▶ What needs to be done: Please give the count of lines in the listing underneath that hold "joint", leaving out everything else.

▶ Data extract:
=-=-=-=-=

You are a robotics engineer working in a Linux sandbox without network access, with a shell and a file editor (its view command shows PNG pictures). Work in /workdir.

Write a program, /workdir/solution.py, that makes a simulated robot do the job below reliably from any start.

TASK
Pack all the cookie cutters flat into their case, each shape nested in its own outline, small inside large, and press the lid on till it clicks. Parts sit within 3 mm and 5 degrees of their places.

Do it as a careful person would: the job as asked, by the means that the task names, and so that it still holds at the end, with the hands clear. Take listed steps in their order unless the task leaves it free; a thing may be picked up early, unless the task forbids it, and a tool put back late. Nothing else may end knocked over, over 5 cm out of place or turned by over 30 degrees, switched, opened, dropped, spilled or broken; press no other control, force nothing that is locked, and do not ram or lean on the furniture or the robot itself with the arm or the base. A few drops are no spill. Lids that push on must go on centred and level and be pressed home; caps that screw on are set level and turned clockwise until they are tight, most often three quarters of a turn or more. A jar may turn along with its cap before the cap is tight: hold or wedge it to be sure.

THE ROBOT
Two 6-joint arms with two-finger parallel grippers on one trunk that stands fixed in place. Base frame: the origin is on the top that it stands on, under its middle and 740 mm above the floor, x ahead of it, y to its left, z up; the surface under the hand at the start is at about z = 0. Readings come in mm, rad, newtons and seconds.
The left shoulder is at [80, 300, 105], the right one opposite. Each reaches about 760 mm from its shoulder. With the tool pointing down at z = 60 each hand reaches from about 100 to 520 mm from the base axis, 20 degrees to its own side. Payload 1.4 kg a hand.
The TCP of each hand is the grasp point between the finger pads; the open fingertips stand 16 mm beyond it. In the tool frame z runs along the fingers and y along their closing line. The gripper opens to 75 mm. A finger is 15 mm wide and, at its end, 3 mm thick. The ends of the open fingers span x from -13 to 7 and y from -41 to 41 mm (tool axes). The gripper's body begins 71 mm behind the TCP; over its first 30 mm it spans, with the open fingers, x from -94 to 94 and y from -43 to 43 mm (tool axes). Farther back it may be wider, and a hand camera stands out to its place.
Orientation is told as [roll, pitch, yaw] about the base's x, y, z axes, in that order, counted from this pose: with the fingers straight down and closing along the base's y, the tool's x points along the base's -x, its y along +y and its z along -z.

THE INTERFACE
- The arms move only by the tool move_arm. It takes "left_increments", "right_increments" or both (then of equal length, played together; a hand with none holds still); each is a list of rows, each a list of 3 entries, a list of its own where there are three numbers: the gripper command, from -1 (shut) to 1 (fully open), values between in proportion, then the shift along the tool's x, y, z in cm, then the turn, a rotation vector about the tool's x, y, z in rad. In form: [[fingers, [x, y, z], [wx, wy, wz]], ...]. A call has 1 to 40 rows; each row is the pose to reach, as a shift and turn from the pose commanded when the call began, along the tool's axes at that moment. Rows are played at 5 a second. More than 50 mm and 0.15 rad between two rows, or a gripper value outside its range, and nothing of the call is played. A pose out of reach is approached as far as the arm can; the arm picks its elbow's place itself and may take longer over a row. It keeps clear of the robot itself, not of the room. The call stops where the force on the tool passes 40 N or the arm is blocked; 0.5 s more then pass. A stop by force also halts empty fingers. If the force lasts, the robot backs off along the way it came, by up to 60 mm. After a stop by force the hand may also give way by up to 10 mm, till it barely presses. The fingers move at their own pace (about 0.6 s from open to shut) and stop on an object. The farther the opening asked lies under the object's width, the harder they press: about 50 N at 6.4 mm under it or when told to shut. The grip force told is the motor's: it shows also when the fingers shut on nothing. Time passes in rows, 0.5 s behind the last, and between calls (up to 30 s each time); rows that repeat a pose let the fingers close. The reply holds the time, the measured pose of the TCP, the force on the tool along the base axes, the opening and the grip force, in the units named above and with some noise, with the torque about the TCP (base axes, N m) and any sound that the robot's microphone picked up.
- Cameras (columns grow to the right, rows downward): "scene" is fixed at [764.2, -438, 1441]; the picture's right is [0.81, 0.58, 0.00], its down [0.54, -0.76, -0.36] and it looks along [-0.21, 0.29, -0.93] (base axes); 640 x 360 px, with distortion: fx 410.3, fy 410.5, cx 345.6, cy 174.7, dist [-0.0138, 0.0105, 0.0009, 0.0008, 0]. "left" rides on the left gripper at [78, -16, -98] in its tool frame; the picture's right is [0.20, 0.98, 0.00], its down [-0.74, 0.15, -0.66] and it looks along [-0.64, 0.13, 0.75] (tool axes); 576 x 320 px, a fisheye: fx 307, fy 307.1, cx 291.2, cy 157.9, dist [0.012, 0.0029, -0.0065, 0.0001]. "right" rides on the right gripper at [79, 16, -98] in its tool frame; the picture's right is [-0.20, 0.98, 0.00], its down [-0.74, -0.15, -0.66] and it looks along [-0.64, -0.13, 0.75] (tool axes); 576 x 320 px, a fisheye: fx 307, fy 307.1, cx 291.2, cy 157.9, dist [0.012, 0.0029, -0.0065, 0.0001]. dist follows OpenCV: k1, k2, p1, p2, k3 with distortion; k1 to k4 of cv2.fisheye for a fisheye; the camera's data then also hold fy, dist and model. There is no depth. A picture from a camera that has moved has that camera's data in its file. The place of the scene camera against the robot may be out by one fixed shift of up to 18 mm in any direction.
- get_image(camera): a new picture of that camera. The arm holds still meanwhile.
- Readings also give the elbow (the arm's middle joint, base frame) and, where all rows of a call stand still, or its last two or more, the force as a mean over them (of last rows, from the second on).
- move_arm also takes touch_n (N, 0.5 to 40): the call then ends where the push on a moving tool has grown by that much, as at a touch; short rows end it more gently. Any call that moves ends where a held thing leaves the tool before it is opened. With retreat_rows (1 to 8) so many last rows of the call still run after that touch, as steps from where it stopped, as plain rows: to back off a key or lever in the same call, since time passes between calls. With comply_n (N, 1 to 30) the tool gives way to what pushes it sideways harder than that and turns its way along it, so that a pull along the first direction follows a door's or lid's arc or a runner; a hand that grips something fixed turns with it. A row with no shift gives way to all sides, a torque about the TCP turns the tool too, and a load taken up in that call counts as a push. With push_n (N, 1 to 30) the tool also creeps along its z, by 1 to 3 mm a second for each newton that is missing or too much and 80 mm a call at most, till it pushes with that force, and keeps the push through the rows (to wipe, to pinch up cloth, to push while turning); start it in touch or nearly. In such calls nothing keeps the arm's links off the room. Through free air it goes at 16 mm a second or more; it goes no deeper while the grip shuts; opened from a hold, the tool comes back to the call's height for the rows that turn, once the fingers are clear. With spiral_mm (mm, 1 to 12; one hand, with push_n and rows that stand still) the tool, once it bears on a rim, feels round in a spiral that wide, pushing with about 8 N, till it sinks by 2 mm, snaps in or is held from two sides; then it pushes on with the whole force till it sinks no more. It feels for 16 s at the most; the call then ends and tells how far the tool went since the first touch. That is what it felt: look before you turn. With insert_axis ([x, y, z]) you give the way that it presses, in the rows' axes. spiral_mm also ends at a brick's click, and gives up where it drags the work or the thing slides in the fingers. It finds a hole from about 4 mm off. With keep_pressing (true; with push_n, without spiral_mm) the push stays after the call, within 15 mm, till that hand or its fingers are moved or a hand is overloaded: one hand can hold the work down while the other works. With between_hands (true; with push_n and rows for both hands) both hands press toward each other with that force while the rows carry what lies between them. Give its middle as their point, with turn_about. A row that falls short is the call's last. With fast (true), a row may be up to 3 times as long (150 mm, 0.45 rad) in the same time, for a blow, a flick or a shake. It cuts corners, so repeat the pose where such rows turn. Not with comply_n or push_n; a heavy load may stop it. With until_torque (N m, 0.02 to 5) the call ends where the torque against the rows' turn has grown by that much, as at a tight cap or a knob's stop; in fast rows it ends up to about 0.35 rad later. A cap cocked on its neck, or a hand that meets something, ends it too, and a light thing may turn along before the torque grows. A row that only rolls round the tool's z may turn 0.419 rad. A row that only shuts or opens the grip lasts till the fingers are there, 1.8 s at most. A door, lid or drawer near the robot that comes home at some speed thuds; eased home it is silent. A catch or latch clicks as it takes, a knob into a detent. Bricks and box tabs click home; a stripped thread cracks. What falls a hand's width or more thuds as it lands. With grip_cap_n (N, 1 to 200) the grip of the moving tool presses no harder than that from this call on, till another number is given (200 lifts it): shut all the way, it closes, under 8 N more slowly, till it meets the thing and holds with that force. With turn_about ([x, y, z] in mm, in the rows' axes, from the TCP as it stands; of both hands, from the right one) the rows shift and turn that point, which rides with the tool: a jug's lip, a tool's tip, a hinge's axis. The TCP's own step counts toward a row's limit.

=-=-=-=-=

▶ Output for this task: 2